Signes d’un travail toxique
Un milieu de travail présentant les signes suivants est possiblement toxique sur le plan psychologique. Les répercussions sur la santé du personnel sont inévitables – ce n’est qu’une question de temps.
- Absentéisme
- Les gens s’absentent fréquemment du travail, sans raison valable.
- Présentéisme
- Les gens se présentent au travail même lorsqu’ils ne devraient pas, par exemple parce qu’ils sont malades ou en vacances.
- Roulement élevé
- Départs subits de travailleuses et travailleurs qui n’en peuvent plus.
- Hausse des blessures musculosquelettiques
- Le stress professionnel occasionne des tensions musculaires qui se transforment en blessures avec le temps.
- Congés multiples
- Beaucoup de personnes sont en congé en raison d’une maladie, du stress ou d’une blessure.
- Difficulté d’embauche
- Le milieu de travail a mauvaise réputation et est déconseillé par les membres du personnel.
- Difficulté de rétention des recrues
- Les recrues démissionnent lorsqu’elles ressentent la toxicité du milieu.

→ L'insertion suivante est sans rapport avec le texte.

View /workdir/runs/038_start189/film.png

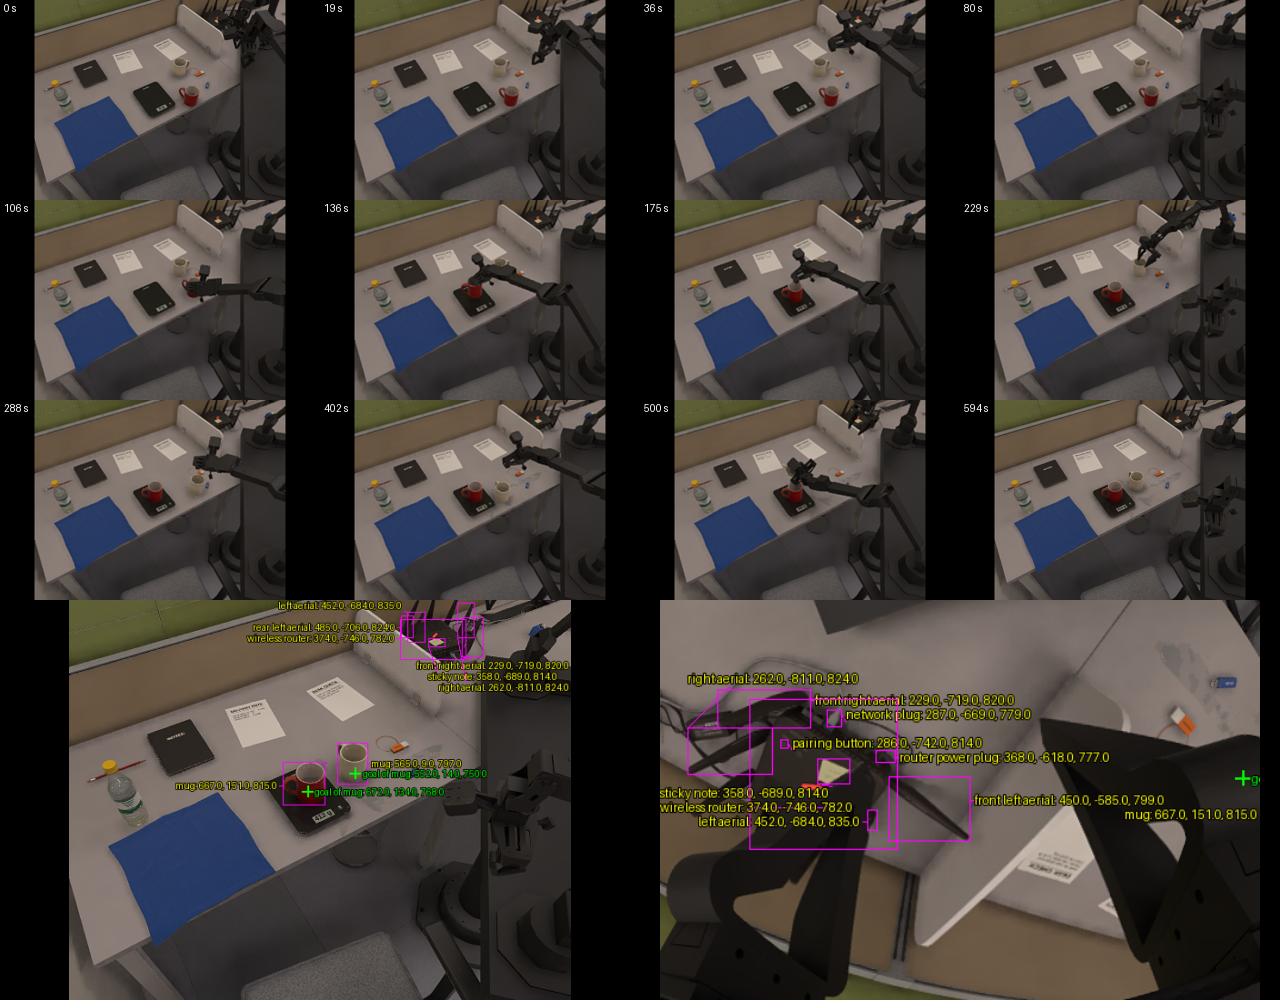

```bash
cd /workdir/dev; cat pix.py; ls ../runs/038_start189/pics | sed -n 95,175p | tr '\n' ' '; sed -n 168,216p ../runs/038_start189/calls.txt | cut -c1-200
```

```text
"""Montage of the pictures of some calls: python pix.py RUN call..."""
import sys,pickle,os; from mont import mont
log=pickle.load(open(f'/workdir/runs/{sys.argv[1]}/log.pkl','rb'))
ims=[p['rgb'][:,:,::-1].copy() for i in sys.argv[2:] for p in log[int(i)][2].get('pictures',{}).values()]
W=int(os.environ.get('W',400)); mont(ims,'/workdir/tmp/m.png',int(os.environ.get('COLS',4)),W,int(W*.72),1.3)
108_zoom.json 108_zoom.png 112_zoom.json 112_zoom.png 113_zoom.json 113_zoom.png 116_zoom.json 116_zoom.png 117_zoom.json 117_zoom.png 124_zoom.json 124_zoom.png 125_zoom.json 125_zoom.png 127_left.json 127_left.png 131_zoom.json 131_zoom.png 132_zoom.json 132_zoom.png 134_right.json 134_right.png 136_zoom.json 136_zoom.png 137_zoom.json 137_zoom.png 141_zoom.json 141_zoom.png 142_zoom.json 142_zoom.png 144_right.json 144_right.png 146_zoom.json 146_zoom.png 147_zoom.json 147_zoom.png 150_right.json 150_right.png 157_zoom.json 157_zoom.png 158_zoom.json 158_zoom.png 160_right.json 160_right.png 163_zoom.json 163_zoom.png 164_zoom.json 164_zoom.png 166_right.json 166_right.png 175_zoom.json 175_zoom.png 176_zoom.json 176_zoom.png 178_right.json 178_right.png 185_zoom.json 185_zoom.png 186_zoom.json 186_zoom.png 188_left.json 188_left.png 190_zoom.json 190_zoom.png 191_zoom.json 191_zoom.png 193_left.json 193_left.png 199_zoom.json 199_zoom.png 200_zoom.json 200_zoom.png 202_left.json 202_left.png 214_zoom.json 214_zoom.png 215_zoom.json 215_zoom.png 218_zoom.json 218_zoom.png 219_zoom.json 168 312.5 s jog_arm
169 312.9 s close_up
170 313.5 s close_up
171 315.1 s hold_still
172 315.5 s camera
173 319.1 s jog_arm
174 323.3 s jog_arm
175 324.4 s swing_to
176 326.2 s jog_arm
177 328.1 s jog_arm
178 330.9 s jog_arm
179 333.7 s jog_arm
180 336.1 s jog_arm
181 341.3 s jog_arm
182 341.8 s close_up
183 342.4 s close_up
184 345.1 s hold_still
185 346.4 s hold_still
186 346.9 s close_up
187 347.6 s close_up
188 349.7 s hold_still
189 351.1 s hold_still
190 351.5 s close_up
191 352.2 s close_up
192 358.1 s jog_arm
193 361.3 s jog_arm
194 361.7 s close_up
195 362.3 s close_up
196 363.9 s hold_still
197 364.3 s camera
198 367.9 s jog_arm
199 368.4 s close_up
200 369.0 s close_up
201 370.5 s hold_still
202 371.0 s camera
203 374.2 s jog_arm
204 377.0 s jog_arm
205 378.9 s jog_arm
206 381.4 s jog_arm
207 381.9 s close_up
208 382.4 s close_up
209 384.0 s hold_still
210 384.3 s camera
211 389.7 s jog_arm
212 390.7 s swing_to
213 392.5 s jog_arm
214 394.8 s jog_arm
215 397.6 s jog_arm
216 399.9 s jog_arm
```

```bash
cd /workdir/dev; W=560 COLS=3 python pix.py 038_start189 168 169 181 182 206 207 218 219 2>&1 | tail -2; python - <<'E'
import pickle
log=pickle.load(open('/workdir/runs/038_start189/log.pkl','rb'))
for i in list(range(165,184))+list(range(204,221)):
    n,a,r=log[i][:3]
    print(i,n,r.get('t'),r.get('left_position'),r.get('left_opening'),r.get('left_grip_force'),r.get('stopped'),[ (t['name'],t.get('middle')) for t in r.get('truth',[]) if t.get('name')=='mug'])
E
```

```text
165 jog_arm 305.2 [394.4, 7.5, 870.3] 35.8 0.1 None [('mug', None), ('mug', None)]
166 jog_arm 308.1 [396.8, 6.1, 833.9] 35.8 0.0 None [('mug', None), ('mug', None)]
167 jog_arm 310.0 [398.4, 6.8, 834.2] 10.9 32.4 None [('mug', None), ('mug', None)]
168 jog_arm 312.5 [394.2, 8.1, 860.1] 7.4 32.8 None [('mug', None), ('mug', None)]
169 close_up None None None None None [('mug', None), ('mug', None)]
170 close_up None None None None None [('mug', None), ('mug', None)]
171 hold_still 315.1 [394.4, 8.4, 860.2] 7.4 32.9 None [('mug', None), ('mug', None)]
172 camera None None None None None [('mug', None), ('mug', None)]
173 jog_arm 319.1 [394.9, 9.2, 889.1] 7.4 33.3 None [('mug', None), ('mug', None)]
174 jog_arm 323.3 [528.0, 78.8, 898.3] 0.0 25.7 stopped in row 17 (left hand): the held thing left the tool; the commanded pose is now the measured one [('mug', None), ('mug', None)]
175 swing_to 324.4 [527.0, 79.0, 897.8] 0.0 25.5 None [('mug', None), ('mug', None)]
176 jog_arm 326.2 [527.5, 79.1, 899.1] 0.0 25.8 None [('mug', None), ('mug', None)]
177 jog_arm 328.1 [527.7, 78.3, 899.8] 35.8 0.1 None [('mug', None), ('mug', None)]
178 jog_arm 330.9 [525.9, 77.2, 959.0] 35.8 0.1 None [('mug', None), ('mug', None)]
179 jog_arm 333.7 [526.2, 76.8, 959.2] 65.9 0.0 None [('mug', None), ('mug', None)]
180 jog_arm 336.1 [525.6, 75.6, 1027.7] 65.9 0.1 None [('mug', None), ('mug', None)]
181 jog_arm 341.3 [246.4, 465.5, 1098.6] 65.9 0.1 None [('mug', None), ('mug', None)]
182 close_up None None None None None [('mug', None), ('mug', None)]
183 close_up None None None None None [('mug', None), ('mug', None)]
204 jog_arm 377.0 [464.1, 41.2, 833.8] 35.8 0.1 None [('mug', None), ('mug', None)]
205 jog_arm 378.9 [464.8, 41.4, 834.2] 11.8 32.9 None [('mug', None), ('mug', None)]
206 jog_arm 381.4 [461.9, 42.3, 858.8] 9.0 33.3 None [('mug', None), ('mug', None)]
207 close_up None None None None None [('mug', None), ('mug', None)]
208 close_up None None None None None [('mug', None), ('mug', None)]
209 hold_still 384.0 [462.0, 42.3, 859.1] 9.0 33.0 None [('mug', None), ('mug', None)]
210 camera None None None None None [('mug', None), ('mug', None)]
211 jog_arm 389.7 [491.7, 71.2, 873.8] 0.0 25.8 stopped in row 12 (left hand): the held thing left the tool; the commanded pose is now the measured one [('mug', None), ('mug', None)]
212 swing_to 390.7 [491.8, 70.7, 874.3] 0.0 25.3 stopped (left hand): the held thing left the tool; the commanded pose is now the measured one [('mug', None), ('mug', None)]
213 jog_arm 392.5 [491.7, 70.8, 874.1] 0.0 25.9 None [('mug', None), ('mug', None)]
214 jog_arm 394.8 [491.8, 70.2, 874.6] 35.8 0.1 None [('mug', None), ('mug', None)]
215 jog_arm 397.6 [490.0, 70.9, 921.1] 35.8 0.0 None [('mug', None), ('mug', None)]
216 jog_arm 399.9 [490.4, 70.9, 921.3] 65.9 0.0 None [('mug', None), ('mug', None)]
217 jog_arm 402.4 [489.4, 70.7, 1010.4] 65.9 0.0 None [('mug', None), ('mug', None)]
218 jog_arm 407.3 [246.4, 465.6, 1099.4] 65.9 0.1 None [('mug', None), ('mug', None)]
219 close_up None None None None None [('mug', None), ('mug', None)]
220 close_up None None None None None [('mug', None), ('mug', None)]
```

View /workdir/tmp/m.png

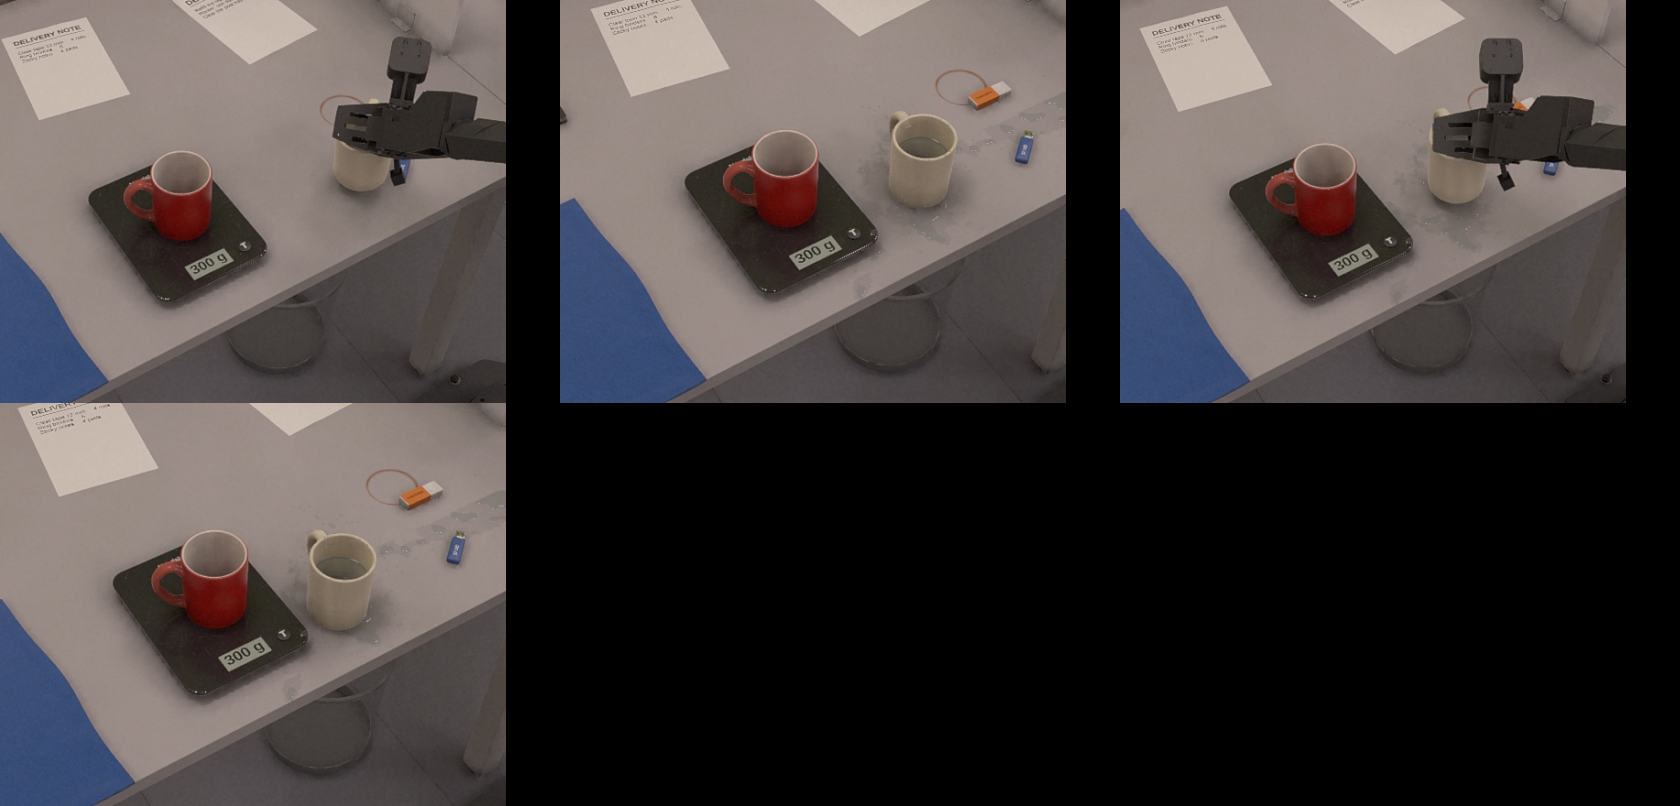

- Recours à du personnel occasionnel ou temporaire
- Il peut être stressant de ne pas savoir quel sera notre revenu, et les employeurs qui recourent à du personnel occasionnel ou temporaire le font souvent pour éviter d’avoir à payer des avantages sociaux, qui contribuent à la bonne santé du personnel.
Intersectionnalité
S’ajoutent parfois, pour les membres des groupes d’équité, d’autres facteurs de stress, comme la violence ou la discrimination fondée sur la race, la culture, les origines, les capacités, l’identité ou l’expression de genre, ou l’orientation sexuelle. Les traumatismes intergénérationnels, découlant par exemple de la colonisation ou du racisme, causent souvent une méfiance à l’égard des mécanismes de santé ou de sécurité sur lesquels on compte généralement pour obtenir de l’aide. Toute action proposée doit être respectueuse et inclusive.
Signes d’un travail sain
Dans un milieu de travail sain, on favorise les interactions positives et on limite les risques psychosociaux.
Le personnel :
- aime son travail et est heureux de venir travailler;
- s’approprie son travail et en retire de la fierté;
- participe activement et réalise ses tâches avec enthousiasme;
- règle les conflits promptement et de façon créative.
Lorsqu’un travail est sain, le taux de roulement est faible, parce que le personnel est heureux et veut rester. L’embauche est facile, mais rare.
Quoi faire
Le régime de santé et sécurité au travail gère les risques professionnels, dont les risques psychosociaux. Les travailleuses et travailleurs ont le droit de connaître ces risques et de savoir ce que fait l’employeur pour les réduire, et de participer aux activités de santé et sécurité.
Chaque milieu de travail devrait avoir une stratégie en matière de santé mentale ciblant les risques psychosociaux qui comprend une politique et un programme de santé et sécurité au travail. Le comité mixte de santé et sécurité ou une personne conseillère syndicale en santé et sécurité devrait participer à l’élaboration de la stratégie. En l’absence d’une telle stratégie au travail, le syndicat devrait aborder la question aux réunions du comité mixte et aux réunions patronales-syndicales.